Partners Health Care is asking all of the primary-care physicians in its contracting network to implement or sign a contract for an electronic health record.

Partners Health Care, a large health care system in the Boston area, is asking all of the primary-care physicians in its contracting network to implement or sign a contract for an electronic health record by Jan. 1, 2008. Those doctors who don't get an EHR will be expelled from the network, which negotiates with local managed-care plans. The same requirement will be applied to the bulk of Partners' specialists on Jan. 1, 2009.

The physicians have a choice between adopting Partners' homegrown, CCHIT-certified LMR system or the GE Centricity EHR. If they already have a different EHR, it will qualify only if it has specified decision-support features, says internist and cardiologist Thomas H. Lee, president of Partners' network.

Partners, which includes Massachusetts General Hospital and Brigham & Women's Hospital, has a network of nearly 5,000 physicians. Of the roughly 1,100 primary-care doctors in the network, 700 are in private practice. About 1,700 of Partners' 3,700 specialists are community physicians not employed by the health care system. Although some group-model HMOs have made EHRs mandatory for their employed doctors, Partners' decision is noteworthy because it's believed to be the first U.S. health-care system to, in effect, force private-practice doctors to get EHRs. While it's not requiring them to do so, the lure of better contracts will induce most to fall in line. Lee expects no more than 15 or 20 PCPs to walk away from the network.

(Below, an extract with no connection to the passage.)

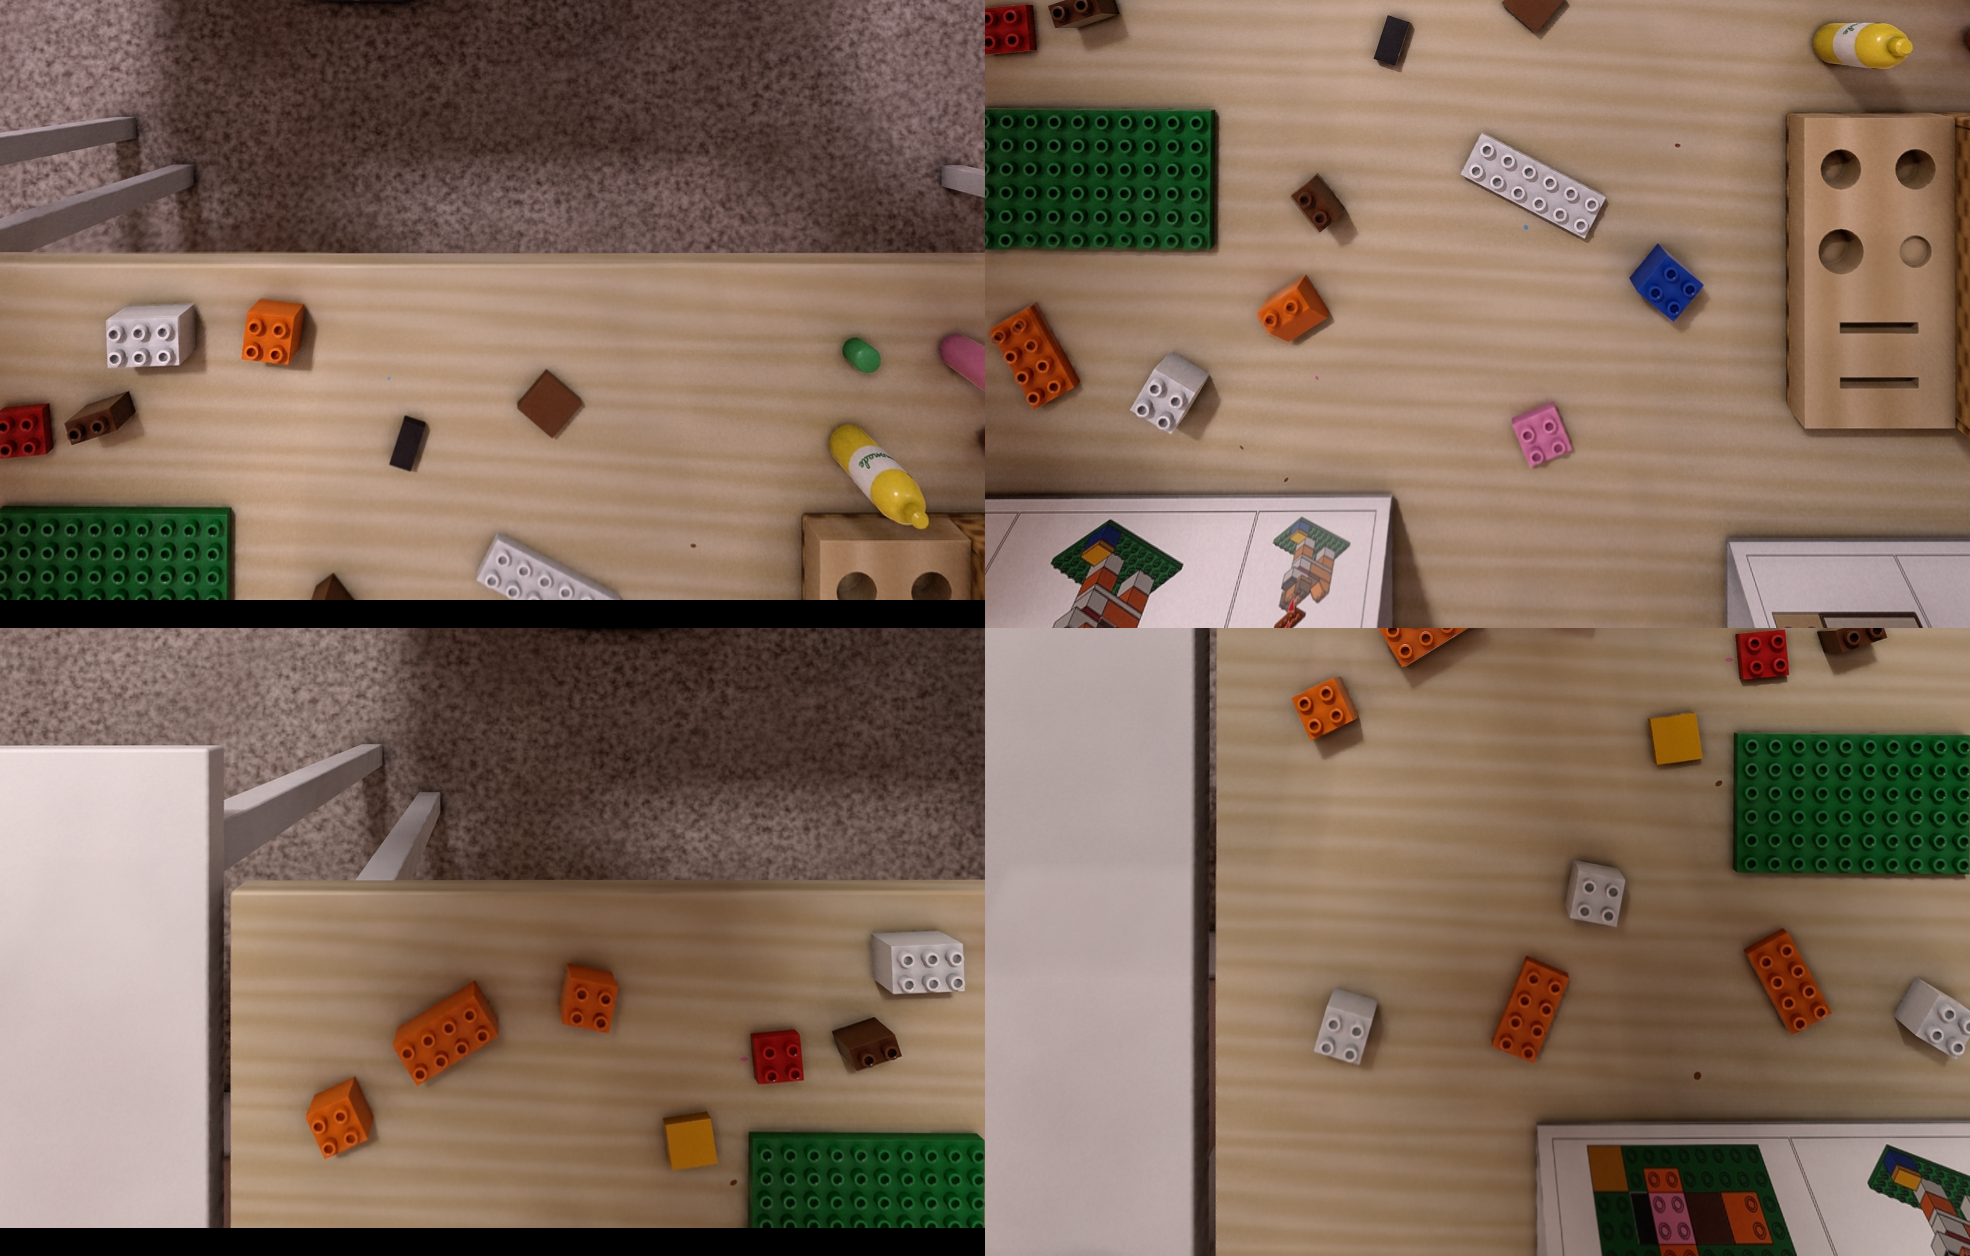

Of course, Partners is no ordinary health-care system. Besides including an unusual number of academic physicians, it's located in one of the few remaining hot spots for prepaid managed care. So the development of care integration through EHRs is a more positive business model for Partners than it is for systems in most other parts of the country.

Also, Partners has been progressively converting its network physicians to EHRs over the past several years. Lee notes that in 2003, only 9 percent of the non-employed PCPs had EHRs; in 2005, 34 percent had them; and by the end of this year, 85-90 percent will. Overall, about 60-70 percent of Partners' doctors are using EHRs—a number far in excess of the national average, which still hovers between 10 and 20 percent.

Partners' other major advantage is that local health plans are investing some real money in health IT. For example, gastroenterologist James Tracey, president of the Hawthorn Medical Group in Dartmouth and New Bedford, MA, says his 50-doctor multispecialty group expects to recoup most of the money it invested in its EHR through insurer quality incentives (including a reward for health IT adoption) negotiated by Partners. However, Tracey points out, the cost of the ASP-model LMR system was quite reasonable, because Partners sold its software licenses at cost and is providing IT support to the group.

Tracey thinks that Partners' move was inevitable. "At some point, you have to walk the walk. You can't just talk the talk. If you're going to say that the EHR is a vehicle to get you to higher quality, then the whole network has to participate. And at some point you have to set a deadline."